B2C organizations invest most heavily in their website (61% of respondents), followed by social media (58%) and third-party marketplaces (54%). For B2B firms the top two are flipped - social media on 55% and websites on 54% - while marketplaces again rank third on 49%.
Digital marketplaces are an increasingly important part of the commerce landscape, according to the study:
B2B sellers are creating more satisfying commerce experiences. This includes marketplace platforms where buyers and sellers can connect directly: 33% of B2B sellers report that launching their own marketplace is a priority over the next two years. And Digital Leaders are 1.5 times more likely to be prioritizing their own marketplaces when compared to Laggards.
Across industries, commerce professionals in insurance/banking prioritize owned marketplaces the most (45%), followed by food and beverage and CPG on 43% a piece, and, of course, retail and grocery, both on 39%.
Paying your dues
New payment models are also a priority consideration. The report notes:
Today’s customers expect more options at checkout than cash or credit card. Organizations are prioritizing investments in flexibility:..The number of payment types is also growing, as 64% of companies already offer at least one mobile wallet option.

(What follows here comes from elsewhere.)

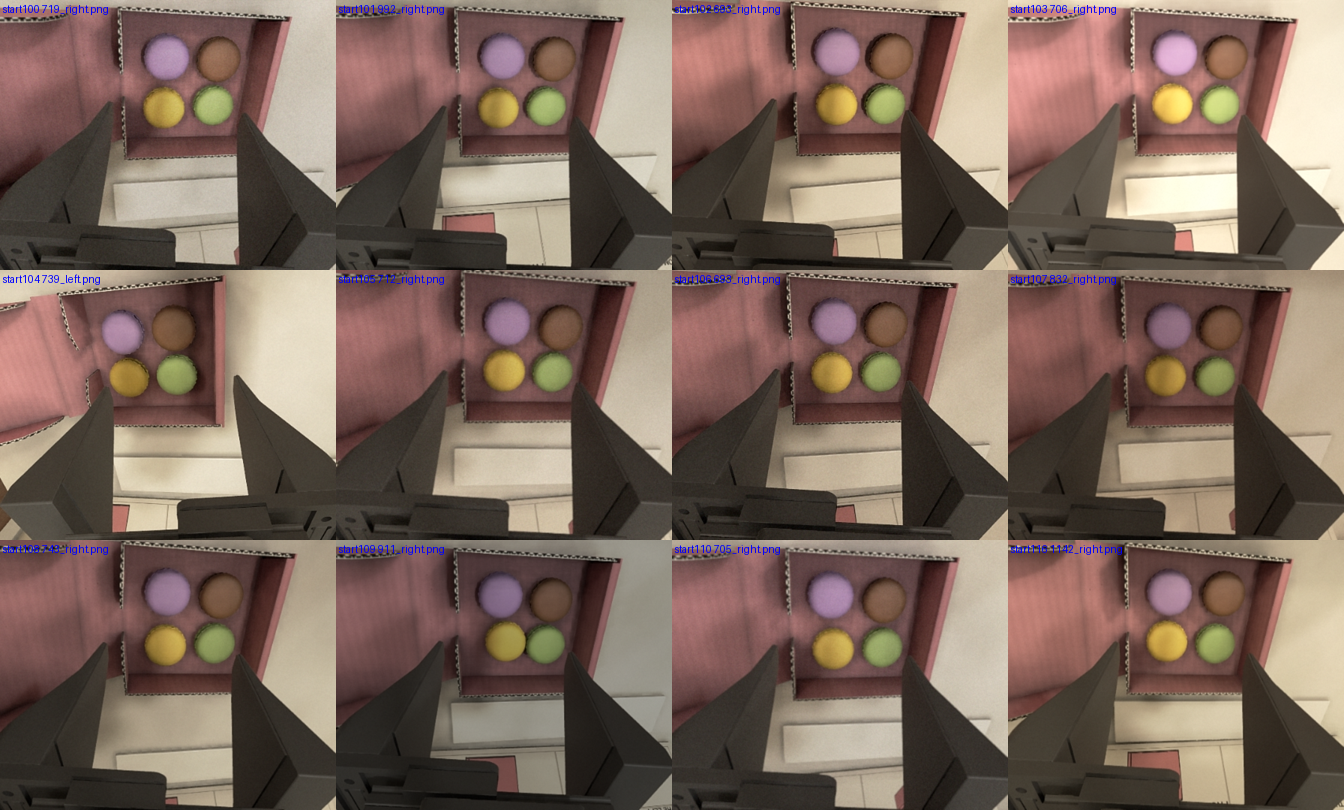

The data around this topic is interesting. As might be expected, 74% of respondents already accept credit cards. More surprisingly, 20% don’t, but think they will in two years time, while 5% have no such plans. Paypal is the most popular mobile wallet option, with 64% of respondents offering it today and a further 28% with it on their two year horizon, followed by Apple Pay on 54% already adopted and 34% expecting to be on board within two years.
And against the backdrop of Salesforce’s NFT announcement this week, the study data finds that less than a third (30%) of organizations say they currently accept cryptocurrencies, with 46% looking to do so in two years time, while 22% aren’t looking to take it on board within that timeframe. The report states:
As crypto moves more into the mainstream, organizations are eager to get on board. Today, only 30% of organizations offer crypto as a payment option at checkout. This makes it the least likely payment option to be offered. However, that’s changing quickly. Crypto is the number one reported payment method that organizations are investing in over the next two years when compared to all other forms of payment. And Leaders are 2.5 times more likely than Laggards to be investing.
The international breakdown of where crypto is currently accepted as payment is interesting with India leading the pack (42%), followed by the Netherlands on 40% and U.A.E and Israel on 38% each. The US doesn’t feature at all in the Top 10, nor do France, Germany or the UK.
Meanwhile headless commerce is found to be gaining momentum as a means of enabling organizations to move into or adapt to new digital channels more easily, cited as a benefit by over two-thirds of respondents (69%). The decoupling of the digital front end from the back end frees up organizations to build digital experiences with more flexibility - cited by 76% of respondents - and increased agility to make changes faster (72%).
By industry, the grocery sector leads the way, with 47% of respondents therein stating they already have a headless commerce architecture in place and further 34% aiming to have one up and running within two years. Given the need for grocery organizations to update their websites on a regular basis, this is perhaps unsurprising. Next up in terms of current adoption are insurance/banking, healthcare/life sciences, automotive and telecommunications, all on 45%. CPG, retail and food and beverage organizations are among those with respondents stating they plan to implement a headless commerce architecture within two years.
As ever with these State of… studies, there’s a lot of data to take in if you drill down via the related Tableau dashboards. What emerges clearly is a growing recognition across all business sectors of the importance of taking a long hard look at your current commerce strategies and making some prioritization decisions in the near future, or risk being left behind.